I was surely crimson everywhere my skin was exposed.

I stared down at Zara’s white mane, shot through with a dull yellow, the color of chicken fat.

Tired with his continual refrain that I was some kind of insatiable temptress, I said, “Well, it worked, didn’t it? ” I made myself continue to look ahead.

Evangeline chortled and slapped her thigh. “Did it, Reed?”

I wished I could see his face, but I knew that if I turned, it would, as it so always was, be concealed by that hood. So I forced myself not to look.

There was a beat and then he said, with indifference, almost as if admitting to it took nothing away from him, “It’s a fine backside.”

Unable to resist, I turned to him, surprised and a bit triumphant. But my triumph was short-lived. His wry smile was in place, and he remained looking at the road. Then he sighed and said, “It always feels nice to win, doesn’t it? At least every now and then.”

I exhaled noisily. “Are you saying you admit that my backside’s effect on you is a victory for me? Because it is.”

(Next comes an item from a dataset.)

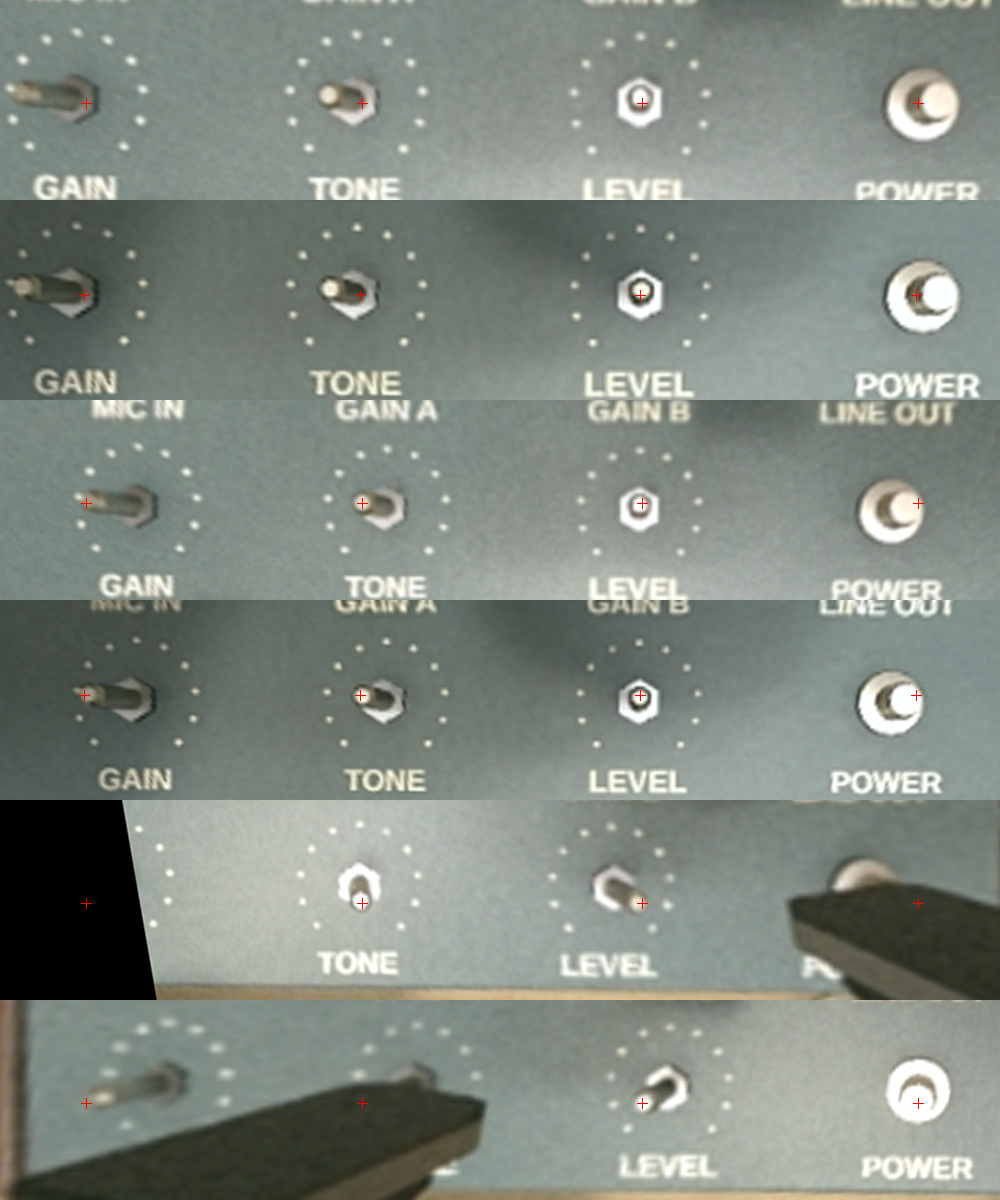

“Oh no,” he said, cocksure but still relaxed. “I am saying you have finally admitted to what I have been saying for weeks now. It is my victory today, madam. Not yours.”

Godsdamn him. He had trapped me into admitting I was a seductress.

“Explain,” Evangeline demanded.

Reed finally turned to look at me and then said, “I’ll let the midwife tell you. I worry I will gloat if I do.” Then he spurred his roan and shot off down the road, adroit in his horsemanship, navigating the horse around wagons and walkers.